June 23, 2012...He is groggy this morning, looking like he could fall back to sleep at the table. He is feeding himself his banana, but needing help with the oatmeal.
Between spoons of oatmeal he asked me" how did I get into this mess”, spreading his hands
over the dining room table. I was not sure what
he meant, still not sure I do. I asked
him to explain. He said about the house,
and all the hassle, was it all worth it.
He did not say specifically his condition. He asked if I own the house.
I told him yes. So I am not sure he
knows who I am or where he is. He finished his oatmeal, and his eggs and bun and juice. He took to his woodworking magazines and seemed absorbed so I went to the computer.
He is
still subdued, drowsy. Maybe he will sleep at the table for awhile.

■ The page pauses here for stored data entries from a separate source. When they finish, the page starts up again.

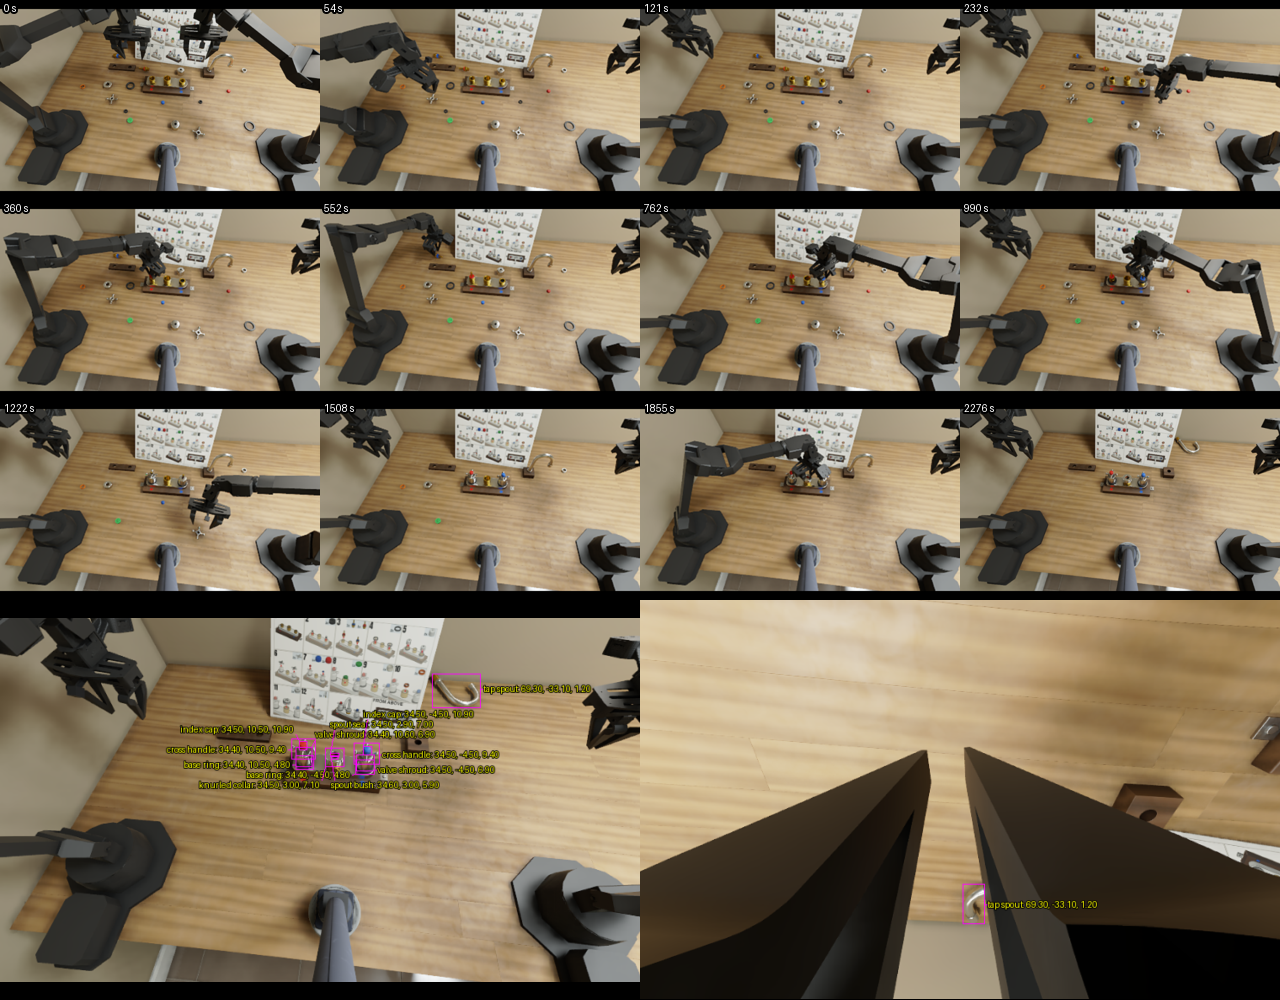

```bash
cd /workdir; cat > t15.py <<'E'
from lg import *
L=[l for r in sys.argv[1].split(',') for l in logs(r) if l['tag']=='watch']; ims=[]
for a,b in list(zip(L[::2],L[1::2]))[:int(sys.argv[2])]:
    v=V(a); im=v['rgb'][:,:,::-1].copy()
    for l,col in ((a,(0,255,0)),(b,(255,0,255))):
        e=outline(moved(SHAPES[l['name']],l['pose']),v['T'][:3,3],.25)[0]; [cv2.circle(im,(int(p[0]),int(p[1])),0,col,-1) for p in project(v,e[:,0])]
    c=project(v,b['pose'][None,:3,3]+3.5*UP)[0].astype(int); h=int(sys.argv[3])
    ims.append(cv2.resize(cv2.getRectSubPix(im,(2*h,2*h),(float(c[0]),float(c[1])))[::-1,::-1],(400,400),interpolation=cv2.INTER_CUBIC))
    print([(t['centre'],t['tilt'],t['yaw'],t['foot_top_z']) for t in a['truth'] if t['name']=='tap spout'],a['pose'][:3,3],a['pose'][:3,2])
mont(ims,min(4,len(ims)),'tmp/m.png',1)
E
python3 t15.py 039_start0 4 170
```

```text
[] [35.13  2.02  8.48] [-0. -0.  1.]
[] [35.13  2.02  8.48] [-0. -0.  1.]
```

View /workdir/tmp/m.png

He does that sometimes for a few minutes,
sometimes for hours. I have been sitting in my office for a while now and
he has not called me. So he is probably sleeping. I will check on him in a few
minutes.
I have mixed feelings when he sleeps.
I get some “free” time but I cannot go anywhere. I cannot do anything
that will disturb his sleep. I can’t get involved in something that requires a
commitment of my time and attention because if he wakes and calls me I must
drop what I am doing.
It's time to check on him and maybe go see if there is any mail. It's a beautiful day, not too hot or humid. Maybe we'll go grocery shopping later.